Cena do espetáculo ‘Luiz Gama – uma voz pela liberdade’ (Foto: Vivian Fernandez/ Divulgação)

Foi a historiadora Ana Flávia Magalhães Pinto, diretora-geral do Arquivo Nacional, que, num encontro com Marco Lucchesi, presidente da Fundação Biblioteca Nacional, no início da semana, mencionou a publicação valiosa, nunca incorporada à Hemeroteca Nacional. Ela a localizara num rolo de microfilme 20 anos atrás. Lucchesi acionou a equipe. E deu-se a primeira parceria das atuais gestões da Biblioteca e do Arquivo. Ana Flávia pesquisa a imprensa e literatos negros há mais de duas décadas. É autora de “Imprensa negra no Brasil do Século XIX” (Selo Negro, 2010) e de “Escritos de liberdade – Literatos negros, racismo e cidadania no Brasil Oitocentista” (Editora Unicamp, 2018).

“O Progresso” foi um dos jornais mais contundentes na defesa dos direitos dos afrodescendentes no país. Na edição inaugural, o redator-chefe era Theophilo Dias de Castro, um discípulo de Luiz Gama, que ocupou posição de destaque na Irmandade do Rosário dos Pretos, em São Paulo. Na edição recém-digitalizada pela Biblioteca Nacional, além da homenagem ao Patrono da Abolição, há um artigo assertivo de defesa da educação, intitulado “Eduquemo-nos”, que dizia:

— Lançando um olhar para o futuro, sem esquecermos o passado, vemos que o futuro nos sorri; vemos que o homem preto, por sua índole, inteligência e amor ao trabalho, pode ter papel saliente na sociedade, embora espíritos retrógrados afirmem o contrário, querendo colocá-lo abaixo do nível das outras raças. Quiséramos que nos mostrassem em que preto é inferior ao branco. Em inteligência? Não, porque todo o preto que tem estudado tem dado boa prova de si, chegando a ocupar páginas de nossa História.

Liberdade e cidadania, não a escravidão, pautaram a imprensa negra no Brasil, segundo Ana Flávia. Cabe diferenciar veículos negros da presença negra na imprensa. Jornalistas pretos e pardos antecederam a existência da imprensa negra e, nas palavras da historiadora, foram decisivos para o surgimento dos meios dedicados aos “anseios de coletividades muitas vezes negligenciadas em círculos hegemônicos”.

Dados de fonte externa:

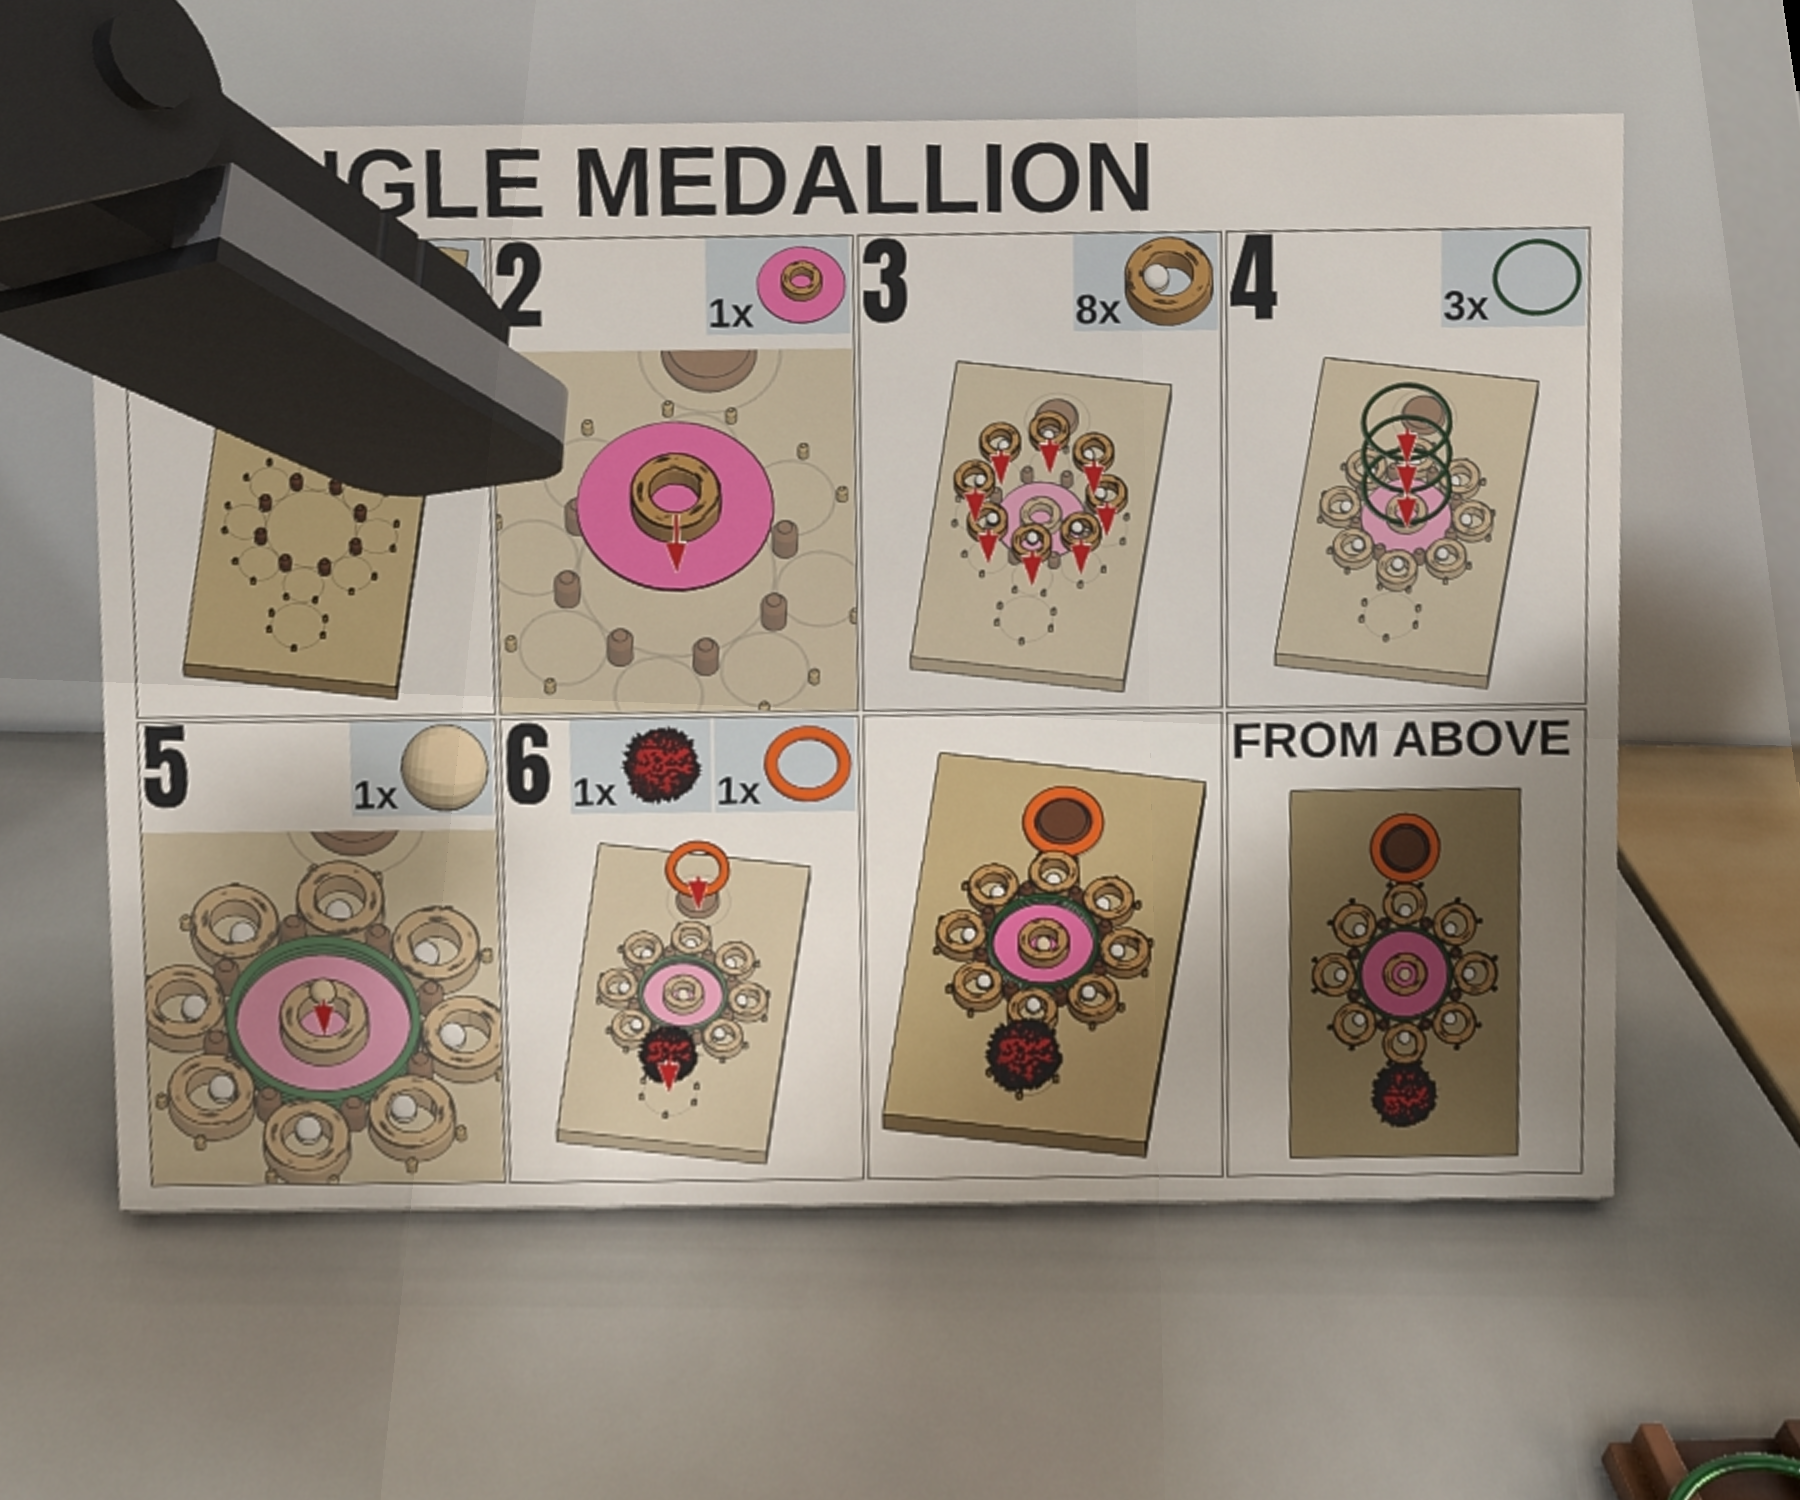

Foi em 14 de setembro de 1833 o lançamento do pasquim “O Homem de Cor”, no Rio de Janeiro, capital do Império, 11 anos depois da Independência, cinco décadas e meia antes da Abolição. Pioneiro a que, prestes a completar 190 anos, “importava questionar as efetivas condições de realização daquelas promessas de liberdade, que havia tempo circulavam e ganhavam forma nas mentes de livres e libertos — sem falar nos escravizados”, escreveu a historiadora em “Imprensa negra”.

Em meio à intensa disputa política, o jornal foi lançado com o objetivo declarado de denunciar o racismo, à época chamado preconceito de cor. Nas cinco primeiras edições, trazia no cabeçalho o parágrafo XIV do Artigo 179 da Constituição de 1824: “Todo cidadão pode ser admitido aos cargos públicos civis, políticos e militares, sem outra diferença que não seja a de seus talentos e virtudes”.

“O Homem de Cor” era impresso na Tipografia Fluminense de Brito, cujo dono, Francisco de Paula Brito, foi um dos maiores editores do país na primeira metade do século XIX. Também em 1833, estrearam “O Brasileiro Pardo”, “O Cabrito”, “O Lafuente”, “O Crioulinho”. Ainda no século XIX, a imprensa negra se espalhou por outras localidades: “O Homem: Realidade Constitucional ou Dissolução Social”, no Recife (1876); “A Pátria”, em São Paulo (1889); “O Exemplo”, em Porto Alegre (1892); e “O Progresso”, já citado. A partir de 1870, segundo Ana Flávia, não houve um solitário ano sem veículos negros no Brasil. Ela identificou ao menos uma centena de publicações, até o fim do século XX, incluindo a “Revista Raça”, lançada em 1996 e até hoje em circulação. Trata-se de longa e incessante caminhada.